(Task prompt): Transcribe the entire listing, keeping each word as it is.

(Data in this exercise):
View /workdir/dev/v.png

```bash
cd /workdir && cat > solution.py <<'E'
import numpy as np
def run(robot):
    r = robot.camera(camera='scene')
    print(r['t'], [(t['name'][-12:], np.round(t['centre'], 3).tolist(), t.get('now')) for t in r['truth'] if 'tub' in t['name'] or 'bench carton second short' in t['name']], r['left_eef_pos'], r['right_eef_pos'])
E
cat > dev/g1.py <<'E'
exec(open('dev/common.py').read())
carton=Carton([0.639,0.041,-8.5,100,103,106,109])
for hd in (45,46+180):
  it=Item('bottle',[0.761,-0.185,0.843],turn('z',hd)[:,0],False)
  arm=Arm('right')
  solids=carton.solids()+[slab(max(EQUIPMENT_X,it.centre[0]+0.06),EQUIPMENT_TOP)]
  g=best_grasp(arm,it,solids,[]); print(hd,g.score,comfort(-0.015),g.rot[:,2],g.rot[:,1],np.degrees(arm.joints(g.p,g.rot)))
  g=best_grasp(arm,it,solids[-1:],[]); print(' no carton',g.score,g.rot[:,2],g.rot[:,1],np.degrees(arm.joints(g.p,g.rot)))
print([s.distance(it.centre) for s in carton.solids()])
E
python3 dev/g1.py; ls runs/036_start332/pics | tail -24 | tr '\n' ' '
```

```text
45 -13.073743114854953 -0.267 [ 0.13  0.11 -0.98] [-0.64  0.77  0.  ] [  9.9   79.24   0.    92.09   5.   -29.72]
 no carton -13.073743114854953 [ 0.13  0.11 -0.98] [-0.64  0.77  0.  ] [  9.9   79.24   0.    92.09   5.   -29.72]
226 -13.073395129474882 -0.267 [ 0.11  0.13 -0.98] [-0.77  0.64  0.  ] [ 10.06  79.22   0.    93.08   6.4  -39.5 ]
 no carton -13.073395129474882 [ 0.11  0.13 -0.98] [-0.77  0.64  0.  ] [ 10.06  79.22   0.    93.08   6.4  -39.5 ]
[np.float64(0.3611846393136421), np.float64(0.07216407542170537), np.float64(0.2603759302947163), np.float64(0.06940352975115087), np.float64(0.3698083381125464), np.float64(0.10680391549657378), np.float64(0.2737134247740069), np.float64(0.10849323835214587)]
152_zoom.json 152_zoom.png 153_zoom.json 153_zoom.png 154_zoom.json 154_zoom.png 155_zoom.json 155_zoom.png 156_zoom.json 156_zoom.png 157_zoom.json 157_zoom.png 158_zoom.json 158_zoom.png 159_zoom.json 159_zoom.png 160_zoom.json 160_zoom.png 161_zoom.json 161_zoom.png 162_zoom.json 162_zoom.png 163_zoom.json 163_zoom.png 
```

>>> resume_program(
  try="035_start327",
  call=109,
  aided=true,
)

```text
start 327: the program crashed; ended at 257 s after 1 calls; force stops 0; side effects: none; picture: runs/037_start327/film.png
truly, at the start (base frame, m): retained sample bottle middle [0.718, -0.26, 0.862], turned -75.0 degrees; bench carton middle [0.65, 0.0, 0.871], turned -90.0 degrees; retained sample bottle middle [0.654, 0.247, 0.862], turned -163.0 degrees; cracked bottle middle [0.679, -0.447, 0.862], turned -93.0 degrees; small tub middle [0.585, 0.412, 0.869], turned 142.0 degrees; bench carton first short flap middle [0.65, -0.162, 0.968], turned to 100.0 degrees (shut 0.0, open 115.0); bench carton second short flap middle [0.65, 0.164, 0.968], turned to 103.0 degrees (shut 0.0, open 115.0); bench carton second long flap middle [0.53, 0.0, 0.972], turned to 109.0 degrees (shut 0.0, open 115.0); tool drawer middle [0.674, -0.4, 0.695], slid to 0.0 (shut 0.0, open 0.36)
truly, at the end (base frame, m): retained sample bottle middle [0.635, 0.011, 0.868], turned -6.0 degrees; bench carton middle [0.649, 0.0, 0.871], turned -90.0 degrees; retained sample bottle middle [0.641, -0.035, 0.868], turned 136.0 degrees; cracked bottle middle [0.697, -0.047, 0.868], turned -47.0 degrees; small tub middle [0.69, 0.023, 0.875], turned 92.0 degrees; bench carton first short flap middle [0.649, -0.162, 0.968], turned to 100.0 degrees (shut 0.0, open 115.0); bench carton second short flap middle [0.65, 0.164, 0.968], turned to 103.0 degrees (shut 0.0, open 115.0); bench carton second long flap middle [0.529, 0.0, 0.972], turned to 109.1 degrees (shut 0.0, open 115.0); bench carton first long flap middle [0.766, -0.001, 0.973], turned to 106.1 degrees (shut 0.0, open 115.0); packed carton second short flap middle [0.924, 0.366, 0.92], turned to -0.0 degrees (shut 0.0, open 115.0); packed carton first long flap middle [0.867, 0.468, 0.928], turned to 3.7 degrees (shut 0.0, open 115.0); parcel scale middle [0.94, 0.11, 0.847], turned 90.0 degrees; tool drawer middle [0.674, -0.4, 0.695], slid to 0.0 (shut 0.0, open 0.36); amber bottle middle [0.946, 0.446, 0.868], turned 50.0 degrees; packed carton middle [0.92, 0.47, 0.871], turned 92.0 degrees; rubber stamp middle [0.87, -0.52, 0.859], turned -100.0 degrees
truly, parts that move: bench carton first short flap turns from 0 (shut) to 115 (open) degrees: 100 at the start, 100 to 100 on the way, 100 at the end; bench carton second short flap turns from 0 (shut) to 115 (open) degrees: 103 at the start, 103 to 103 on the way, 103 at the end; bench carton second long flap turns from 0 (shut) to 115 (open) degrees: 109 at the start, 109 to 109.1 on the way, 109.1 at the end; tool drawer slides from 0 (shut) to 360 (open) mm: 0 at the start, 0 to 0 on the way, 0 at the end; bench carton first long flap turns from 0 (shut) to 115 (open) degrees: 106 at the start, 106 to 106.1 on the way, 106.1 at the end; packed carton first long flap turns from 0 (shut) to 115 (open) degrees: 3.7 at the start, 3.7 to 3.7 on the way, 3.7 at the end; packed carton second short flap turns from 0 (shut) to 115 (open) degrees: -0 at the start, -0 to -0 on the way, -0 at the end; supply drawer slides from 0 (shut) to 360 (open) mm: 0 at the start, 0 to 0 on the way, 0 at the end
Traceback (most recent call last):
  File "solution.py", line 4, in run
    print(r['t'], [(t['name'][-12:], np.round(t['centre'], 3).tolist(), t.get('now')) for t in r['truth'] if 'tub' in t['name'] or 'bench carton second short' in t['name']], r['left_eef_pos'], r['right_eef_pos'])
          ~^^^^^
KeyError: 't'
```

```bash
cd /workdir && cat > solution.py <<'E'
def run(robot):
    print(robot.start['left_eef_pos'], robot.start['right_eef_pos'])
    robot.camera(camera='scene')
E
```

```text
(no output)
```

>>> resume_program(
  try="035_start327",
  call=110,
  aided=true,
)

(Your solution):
View /workdir/dev/v.png

```bash
cd /workdir && cat > solution.py <<'E'
import numpy as np
def run(robot):
    r = robot.camera(camera='scene')
    print(r['t'], [(t['name'][-12:], np.round(t['centre'], 3).tolist(), t.get('now')) for t in r['truth'] if 'tub' in t['name'] or 'bench carton second short' in t['name']], r['left_eef_pos'], r['right_eef_pos'])
E
cat > dev/g1.py <<'E'
exec(open('dev/common.py').read())
carton=Carton([0.639,0.041,-8.5,100,103,106,109])
for hd in (45,46+180):
  it=Item('bottle',[0.761,-0.185,0.843],turn('z',hd)[:,0],False)
  arm=Arm('right')
  solids=carton.solids()+[slab(max(EQUIPMENT_X,it.centre[0]+0.06),EQUIPMENT_TOP)]
  g=best_grasp(arm,it,solids,[]); print(hd,g.score,comfort(-0.015),g.rot[:,2],g.rot[:,1],np.degrees(arm.joints(g.p,g.rot)))
  g=best_grasp(arm,it,solids[-1:],[]); print(' no carton',g.score,g.rot[:,2],g.rot[:,1],np.degrees(arm.joints(g.p,g.rot)))
print([s.distance(it.centre) for s in carton.solids()])
E
python3 dev/g1.py; ls runs/036_start332/pics | tail -24 | tr '\n' ' '
```

```text
45 -13.073743114854953 -0.267 [ 0.13  0.11 -0.98] [-0.64  0.77  0.  ] [  9.9   79.24   0.    92.09   5.   -29.72]
 no carton -13.073743114854953 [ 0.13  0.11 -0.98] [-0.64  0.77  0.  ] [  9.9   79.24   0.    92.09   5.   -29.72]
226 -13.073395129474882 -0.267 [ 0.11  0.13 -0.98] [-0.77  0.64  0.  ] [ 10.06  79.22   0.    93.08   6.4  -39.5 ]
 no carton -13.073395129474882 [ 0.11  0.13 -0.98] [-0.77  0.64  0.  ] [ 10.06  79.22   0.    93.08   6.4  -39.5 ]
[np.float64(0.3611846393136421), np.float64(0.07216407542170537), np.float64(0.2603759302947163), np.float64(0.06940352975115087), np.float64(0.3698083381125464), np.float64(0.10680391549657378), np.float64(0.2737134247740069), np.float64(0.10849323835214587)]
152_zoom.json 152_zoom.png 153_zoom.json 153_zoom.png 154_zoom.json 154_zoom.png 155_zoom.json 155_zoom.png 156_zoom.json 156_zoom.png 157_zoom.json 157_zoom.png 158_zoom.json 158_zoom.png 159_zoom.json 159_zoom.png 160_zoom.json 160_zoom.png 161_zoom.json 161_zoom.png 162_zoom.json 162_zoom.png 163_zoom.json 163_zoom.png 
```

>>> resume_program(
  try="035_start327",
  call=109,
  aided=true,
)

```text
start 327: the program crashed; ended at 257 s after 1 calls; force stops 0; side effects: none; picture: runs/037_start327/film.png
truly, at the start (base frame, m): retained sample bottle middle [0.718, -0.26, 0.862], turned -75.0 degrees; bench carton middle [0.65, 0.0, 0.871], turned -90.0 degrees; retained sample bottle middle [0.654, 0.247, 0.862], turned -163.0 degrees; cracked bottle middle [0.679, -0.447, 0.862], turned -93.0 degrees; small tub middle [0.585, 0.412, 0.869], turned 142.0 degrees; bench carton first short flap middle [0.65, -0.162, 0.968], turned to 100.0 degrees (shut 0.0, open 115.0); bench carton second short flap middle [0.65, 0.164, 0.968], turned to 103.0 degrees (shut 0.0, open 115.0); bench carton second long flap middle [0.53, 0.0, 0.972], turned to 109.0 degrees (shut 0.0, open 115.0); tool drawer middle [0.674, -0.4, 0.695], slid to 0.0 (shut 0.0, open 0.36)
truly, at the end (base frame, m): retained sample bottle middle [0.635, 0.011, 0.868], turned -6.0 degrees; bench carton middle [0.649, 0.0, 0.871], turned -90.0 degrees; retained sample bottle middle [0.641, -0.035, 0.868], turned 136.0 degrees; cracked bottle middle [0.697, -0.047, 0.868], turned -47.0 degrees; small tub middle [0.69, 0.023, 0.875], turned 92.0 degrees; bench carton first short flap middle [0.649, -0.162, 0.968], turned to 100.0 degrees (shut 0.0, open 115.0); bench carton second short flap middle [0.65, 0.164, 0.968], turned to 103.0 degrees (shut 0.0, open 115.0); bench carton second long flap middle [0.529, 0.0, 0.972], turned to 109.1 degrees (shut 0.0, open 115.0); bench carton first long flap middle [0.766, -0.001, 0.973], turned to 106.1 degrees (shut 0.0, open 115.0); packed carton second short flap middle [0.924, 0.366, 0.92], turned to -0.0 degrees (shut 0.0, open 115.0); packed carton first long flap middle [0.867, 0.468, 0.928], turned to 3.7 degrees (shut 0.0, open 115.0); parcel scale middle [0.94, 0.11, 0.847], turned 90.0 degrees; tool drawer middle [0.674, -0.4, 0.695], slid to 0.0 (shut 0.0, open 0.36); amber bottle middle [0.946, 0.446, 0.868], turned 50.0 degrees; packed carton middle [0.92, 0.47, 0.871], turned 92.0 degrees; rubber stamp middle [0.87, -0.52, 0.859], turned -100.0 degrees
truly, parts that move: bench carton first short flap turns from 0 (shut) to 115 (open) degrees: 100 at the start, 100 to 100 on the way, 100 at the end; bench carton second short flap turns from 0 (shut) to 115 (open) degrees: 103 at the start, 103 to 103 on the way, 103 at the end; bench carton second long flap turns from 0 (shut) to 115 (open) degrees: 109 at the start, 109 to 109.1 on the way, 109.1 at the end; tool drawer slides from 0 (shut) to 360 (open) mm: 0 at the start, 0 to 0 on the way, 0 at the end; bench carton first long flap turns from 0 (shut) to 115 (open) degrees: 106 at the start, 106 to 106.1 on the way, 106.1 at the end; packed carton first long flap turns from 0 (shut) to 115 (open) degrees: 3.7 at the start, 3.7 to 3.7 on the way, 3.7 at the end; packed carton second short flap turns from 0 (shut) to 115 (open) degrees: -0 at the start, -0 to -0 on the way, -0 at the end; supply drawer slides from 0 (shut) to 360 (open) mm: 0 at the start, 0 to 0 on the way, 0 at the end
Traceback (most recent call last):
  File "solution.py", line 4, in run
    print(r['t'], [(t['name'][-12:], np.round(t['centre'], 3).tolist(), t.get('now')) for t in r['truth'] if 'tub' in t['name'] or 'bench carton second short' in t['name']], r['left_eef_pos'], r['right_eef_pos'])
          ~^^^^^
KeyError: 't'
```

```bash
cd /workdir && cat > solution.py <<'E'
def run(robot):
    print(robot.start['left_eef_pos'], robot.start['right_eef_pos'])
    robot.camera(camera='scene')
E
```

```text
(no output)
```

>>> resume_program(
  try="035_start327",
  call=110,
  aided=true,
)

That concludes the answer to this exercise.